When your cat sees a stranger, does he come and snuggle close or hiss and run away?
Whether a feline friend is a lap cat or a claws-out kitty is largely affected by their socialization as young kittens. But at least part of cats' friendliness may be in their genes. And the widespread practice of spaying or neutering cats before they are adopted may be inadvertently selecting for aloof cats, by ensuring the friendliest animals don't reproduce, one researcher says.
"The very cats that are the friendliest and the ones that don't do much hunting are the very ones we are told we should be neutering," said John Bradshaw, an anthrozoologist at the University of Bristol in England, and the author of "Cat Sense: How the New Feline Science Can Make You a Better Friend to Your Pet" (Basic Books, 2013).
But not everyone is convinced.
Domestic and feral cats are genetically indistinguishable, so spay/neuter programs are unlikely to nudge the gene pool one way or the other, said Carlos Driscoll, a University of Oxford biologist who is studying the genome of the wildcat from which the domestic cat emerged at the National Institutes of Health in Bethesda, Md.
Subtle differences
Domestic cats arose from a subspecies of cat called Felis silvestris lybica between 10,000 and 20,000 years ago in the Near East or North Africa. But the genetic differences between this wildcat ancestor and its tamer offshoot are very subtle: Wild cats and domestic cats look alike and are able to mate with one another, Driscoll said.

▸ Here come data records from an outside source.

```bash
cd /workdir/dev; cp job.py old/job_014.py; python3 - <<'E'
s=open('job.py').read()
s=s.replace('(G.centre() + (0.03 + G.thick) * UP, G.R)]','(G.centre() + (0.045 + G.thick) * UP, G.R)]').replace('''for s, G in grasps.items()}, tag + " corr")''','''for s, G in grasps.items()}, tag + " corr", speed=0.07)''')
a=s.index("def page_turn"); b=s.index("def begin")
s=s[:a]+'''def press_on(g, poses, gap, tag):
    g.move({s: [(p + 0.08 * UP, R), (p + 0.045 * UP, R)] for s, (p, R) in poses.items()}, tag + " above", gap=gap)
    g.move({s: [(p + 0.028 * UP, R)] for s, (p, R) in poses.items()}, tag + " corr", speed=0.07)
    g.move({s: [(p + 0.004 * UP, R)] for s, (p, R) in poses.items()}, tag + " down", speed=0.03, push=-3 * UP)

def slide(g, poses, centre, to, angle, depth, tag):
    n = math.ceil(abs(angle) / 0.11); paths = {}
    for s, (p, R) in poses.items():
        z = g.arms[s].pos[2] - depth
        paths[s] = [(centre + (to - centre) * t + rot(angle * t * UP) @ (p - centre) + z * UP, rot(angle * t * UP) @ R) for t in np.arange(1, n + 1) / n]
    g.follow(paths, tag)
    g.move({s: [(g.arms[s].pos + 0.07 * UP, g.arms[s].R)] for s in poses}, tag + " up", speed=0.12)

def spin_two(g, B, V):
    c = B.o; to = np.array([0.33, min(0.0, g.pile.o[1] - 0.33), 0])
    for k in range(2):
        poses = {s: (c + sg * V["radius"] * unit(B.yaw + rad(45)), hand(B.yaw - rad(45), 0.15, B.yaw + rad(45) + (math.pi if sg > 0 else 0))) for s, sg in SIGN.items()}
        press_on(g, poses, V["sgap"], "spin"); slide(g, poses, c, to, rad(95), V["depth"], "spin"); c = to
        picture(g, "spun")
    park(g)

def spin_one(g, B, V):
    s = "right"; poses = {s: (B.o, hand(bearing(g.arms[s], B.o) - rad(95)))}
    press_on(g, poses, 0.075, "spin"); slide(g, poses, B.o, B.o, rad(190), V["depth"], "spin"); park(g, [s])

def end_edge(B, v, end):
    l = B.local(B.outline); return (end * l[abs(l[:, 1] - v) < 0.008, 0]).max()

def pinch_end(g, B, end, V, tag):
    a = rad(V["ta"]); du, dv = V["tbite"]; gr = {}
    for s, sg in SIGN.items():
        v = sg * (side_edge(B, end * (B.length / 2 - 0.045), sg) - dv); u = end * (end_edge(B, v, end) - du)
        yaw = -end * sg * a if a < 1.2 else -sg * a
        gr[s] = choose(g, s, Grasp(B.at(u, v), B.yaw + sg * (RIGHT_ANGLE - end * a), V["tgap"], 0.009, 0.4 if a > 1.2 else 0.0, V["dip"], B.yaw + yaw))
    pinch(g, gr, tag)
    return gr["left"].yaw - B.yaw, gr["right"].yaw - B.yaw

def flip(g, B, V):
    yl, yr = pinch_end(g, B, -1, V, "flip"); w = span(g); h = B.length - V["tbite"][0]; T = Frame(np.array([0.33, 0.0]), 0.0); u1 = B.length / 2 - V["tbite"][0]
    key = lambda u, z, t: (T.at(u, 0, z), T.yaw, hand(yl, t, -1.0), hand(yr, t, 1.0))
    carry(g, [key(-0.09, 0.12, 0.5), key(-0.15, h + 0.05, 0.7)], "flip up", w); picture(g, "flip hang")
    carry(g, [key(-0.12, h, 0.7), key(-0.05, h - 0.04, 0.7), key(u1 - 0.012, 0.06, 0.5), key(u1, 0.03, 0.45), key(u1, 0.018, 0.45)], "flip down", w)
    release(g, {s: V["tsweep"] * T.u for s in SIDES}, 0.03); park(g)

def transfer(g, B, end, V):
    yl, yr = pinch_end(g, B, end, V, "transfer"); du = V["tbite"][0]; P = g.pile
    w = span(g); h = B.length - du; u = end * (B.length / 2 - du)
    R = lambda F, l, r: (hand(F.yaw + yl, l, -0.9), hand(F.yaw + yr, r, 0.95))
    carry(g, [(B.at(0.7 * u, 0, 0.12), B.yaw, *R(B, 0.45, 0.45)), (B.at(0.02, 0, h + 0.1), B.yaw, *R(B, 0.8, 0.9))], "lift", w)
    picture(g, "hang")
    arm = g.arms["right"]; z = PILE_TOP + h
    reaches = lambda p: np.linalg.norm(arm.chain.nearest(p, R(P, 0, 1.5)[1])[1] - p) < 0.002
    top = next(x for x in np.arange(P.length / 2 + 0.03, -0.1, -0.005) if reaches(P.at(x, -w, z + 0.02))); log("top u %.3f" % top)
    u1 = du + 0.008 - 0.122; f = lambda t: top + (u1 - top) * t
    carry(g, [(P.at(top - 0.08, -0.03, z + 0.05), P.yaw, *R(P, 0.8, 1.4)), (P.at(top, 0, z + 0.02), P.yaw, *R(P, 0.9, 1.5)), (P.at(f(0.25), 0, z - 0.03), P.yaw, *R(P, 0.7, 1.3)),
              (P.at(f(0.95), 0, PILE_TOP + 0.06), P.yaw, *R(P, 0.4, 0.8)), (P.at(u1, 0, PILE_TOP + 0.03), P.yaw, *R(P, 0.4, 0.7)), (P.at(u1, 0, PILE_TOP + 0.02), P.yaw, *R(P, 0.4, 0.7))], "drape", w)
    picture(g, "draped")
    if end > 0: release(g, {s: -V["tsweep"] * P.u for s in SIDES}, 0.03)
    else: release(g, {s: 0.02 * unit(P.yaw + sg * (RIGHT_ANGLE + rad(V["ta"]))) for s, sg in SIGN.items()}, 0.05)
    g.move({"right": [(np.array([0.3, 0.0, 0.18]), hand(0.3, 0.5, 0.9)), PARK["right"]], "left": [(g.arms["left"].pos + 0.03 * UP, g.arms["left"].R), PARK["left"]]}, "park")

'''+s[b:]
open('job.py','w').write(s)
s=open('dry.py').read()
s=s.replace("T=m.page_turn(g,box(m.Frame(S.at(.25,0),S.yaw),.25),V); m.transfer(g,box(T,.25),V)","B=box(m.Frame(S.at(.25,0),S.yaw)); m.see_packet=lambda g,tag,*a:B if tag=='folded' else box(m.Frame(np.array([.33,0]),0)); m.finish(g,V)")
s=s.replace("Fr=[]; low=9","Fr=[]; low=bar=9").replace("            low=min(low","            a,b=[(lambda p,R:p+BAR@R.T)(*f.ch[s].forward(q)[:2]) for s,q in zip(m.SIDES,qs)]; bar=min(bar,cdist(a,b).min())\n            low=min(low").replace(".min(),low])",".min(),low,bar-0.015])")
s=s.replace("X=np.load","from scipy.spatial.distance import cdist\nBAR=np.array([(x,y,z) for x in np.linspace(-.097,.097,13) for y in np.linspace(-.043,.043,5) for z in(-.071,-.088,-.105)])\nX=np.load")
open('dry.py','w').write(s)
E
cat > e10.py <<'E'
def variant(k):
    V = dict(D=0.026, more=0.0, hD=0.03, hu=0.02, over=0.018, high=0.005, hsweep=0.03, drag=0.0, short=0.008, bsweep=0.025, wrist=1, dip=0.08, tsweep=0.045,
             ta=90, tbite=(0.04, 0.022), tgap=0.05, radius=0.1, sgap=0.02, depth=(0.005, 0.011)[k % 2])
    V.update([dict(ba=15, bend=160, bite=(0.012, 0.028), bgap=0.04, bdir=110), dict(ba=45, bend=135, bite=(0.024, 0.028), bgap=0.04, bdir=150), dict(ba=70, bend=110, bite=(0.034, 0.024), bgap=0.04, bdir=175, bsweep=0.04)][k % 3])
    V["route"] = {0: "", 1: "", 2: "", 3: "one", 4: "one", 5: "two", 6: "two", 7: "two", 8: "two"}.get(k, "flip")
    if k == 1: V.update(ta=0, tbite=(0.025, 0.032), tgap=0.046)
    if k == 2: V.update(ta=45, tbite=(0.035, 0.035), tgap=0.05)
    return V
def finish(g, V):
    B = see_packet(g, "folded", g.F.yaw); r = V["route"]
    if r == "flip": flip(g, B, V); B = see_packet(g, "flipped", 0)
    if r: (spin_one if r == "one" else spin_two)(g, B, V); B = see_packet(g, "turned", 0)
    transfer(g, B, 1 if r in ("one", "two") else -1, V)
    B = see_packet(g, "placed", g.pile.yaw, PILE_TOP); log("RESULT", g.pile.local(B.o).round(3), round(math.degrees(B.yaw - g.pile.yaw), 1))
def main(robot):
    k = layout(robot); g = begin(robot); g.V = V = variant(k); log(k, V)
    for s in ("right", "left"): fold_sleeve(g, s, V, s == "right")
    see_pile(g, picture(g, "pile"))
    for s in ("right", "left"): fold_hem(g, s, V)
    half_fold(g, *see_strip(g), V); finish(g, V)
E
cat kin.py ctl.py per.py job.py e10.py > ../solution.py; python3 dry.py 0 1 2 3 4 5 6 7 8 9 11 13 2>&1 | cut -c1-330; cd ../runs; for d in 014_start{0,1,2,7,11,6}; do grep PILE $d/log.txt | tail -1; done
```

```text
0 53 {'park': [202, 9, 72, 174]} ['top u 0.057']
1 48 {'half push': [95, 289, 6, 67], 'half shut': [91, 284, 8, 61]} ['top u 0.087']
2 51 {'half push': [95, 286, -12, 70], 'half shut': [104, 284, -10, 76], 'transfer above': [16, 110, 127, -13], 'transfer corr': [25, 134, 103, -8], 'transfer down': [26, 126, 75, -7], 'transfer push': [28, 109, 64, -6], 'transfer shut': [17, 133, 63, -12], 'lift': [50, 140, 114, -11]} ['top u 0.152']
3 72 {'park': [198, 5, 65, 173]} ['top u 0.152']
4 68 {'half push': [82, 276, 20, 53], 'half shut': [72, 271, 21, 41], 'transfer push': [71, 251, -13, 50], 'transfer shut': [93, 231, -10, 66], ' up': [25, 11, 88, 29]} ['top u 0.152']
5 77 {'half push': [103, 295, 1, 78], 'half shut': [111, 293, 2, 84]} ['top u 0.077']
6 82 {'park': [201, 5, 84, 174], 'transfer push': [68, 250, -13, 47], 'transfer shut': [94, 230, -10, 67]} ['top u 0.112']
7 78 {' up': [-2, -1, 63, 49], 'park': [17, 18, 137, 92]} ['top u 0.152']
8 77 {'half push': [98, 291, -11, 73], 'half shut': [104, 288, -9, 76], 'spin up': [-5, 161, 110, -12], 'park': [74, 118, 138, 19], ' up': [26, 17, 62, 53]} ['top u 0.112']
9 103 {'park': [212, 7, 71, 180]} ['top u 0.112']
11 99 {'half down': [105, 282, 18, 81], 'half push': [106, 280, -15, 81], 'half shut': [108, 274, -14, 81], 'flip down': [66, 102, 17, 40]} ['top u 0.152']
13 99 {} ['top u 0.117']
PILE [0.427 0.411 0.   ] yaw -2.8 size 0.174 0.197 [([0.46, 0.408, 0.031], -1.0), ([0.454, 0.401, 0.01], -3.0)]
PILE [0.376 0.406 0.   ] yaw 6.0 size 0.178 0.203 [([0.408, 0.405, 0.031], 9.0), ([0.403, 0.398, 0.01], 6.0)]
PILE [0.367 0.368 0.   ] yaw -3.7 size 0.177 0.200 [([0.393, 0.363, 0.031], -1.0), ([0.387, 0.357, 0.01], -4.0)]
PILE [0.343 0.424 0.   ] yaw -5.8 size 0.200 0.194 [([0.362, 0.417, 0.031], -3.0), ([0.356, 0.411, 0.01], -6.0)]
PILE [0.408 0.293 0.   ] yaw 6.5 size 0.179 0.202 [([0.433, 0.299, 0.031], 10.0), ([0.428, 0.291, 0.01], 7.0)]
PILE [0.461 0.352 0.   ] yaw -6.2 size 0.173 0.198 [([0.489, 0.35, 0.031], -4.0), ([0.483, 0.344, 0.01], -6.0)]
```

Just 10 to 20 gene changes may be responsible for domestication in the tame cats, though scientists don't know which ones.
Because so few genes are associated with domestication, spay and neuter policies that ensure the friendliest cats don't reproduce could be "pushing domestication backward" to a noticeable degree in the next 50 to 100 years, Bradshaw told LiveScience.
Selecting for less-friendly cats?
To support that notion, Bradshaw conducted a simple test of cat personality in Southampton, England: He had strangers enter the houses of kittens in the area, try to pick up and stroke the cats, and then watched the kitties purr or hide.
In an area where spaying and neutering rates were highest -- more than 98 percent -- kitties tended to be a bit more skittish around strangers, possibly because they have to "import" their fluffy friends since their own pals aren't able to reproduce. Less-affluent areas had bolder, friendlier cats.
"What we suggest is people [in affluent areas] are getting kittens in from the countryside from feral cats that are a little bit wilder," or from a few feral females and just a few tomcats that are "living in the shadows," Bradshaw said.
Therefore, intensive spay and neuter programs may be artificially selecting for the less-tame cats, he said.
"Neutering is -- in terms of biology, in terms of population dynamics -- a mortality factor," Bradshaw said. "If you neuter, you've removed its genes from the pools, so when you look at the next population, you have to rule it out."
The study has a few caveats: It hasn't been published in a peer-reviewed journal, and the team only looked at about 70 cats in all.
Other solutions
And even if the findings are borne out, Bradshaw isn't suggesting a return to the old days, when cats mated freely and the unwanted kittens were tossed in a sack and drowned.
Cats kill billions of animals a year, so cities rightly want to keep feral-cat colonies in check. But if that's cities' aim, Bradshaw said, they should find the ultimate source of the problem: food.
"Are there people feeding them, are they stealing the food, is it bad hygiene in restaurants?" Bradshaw said.
Reduce the available food, and the feral-cat population will naturally decrease, he said.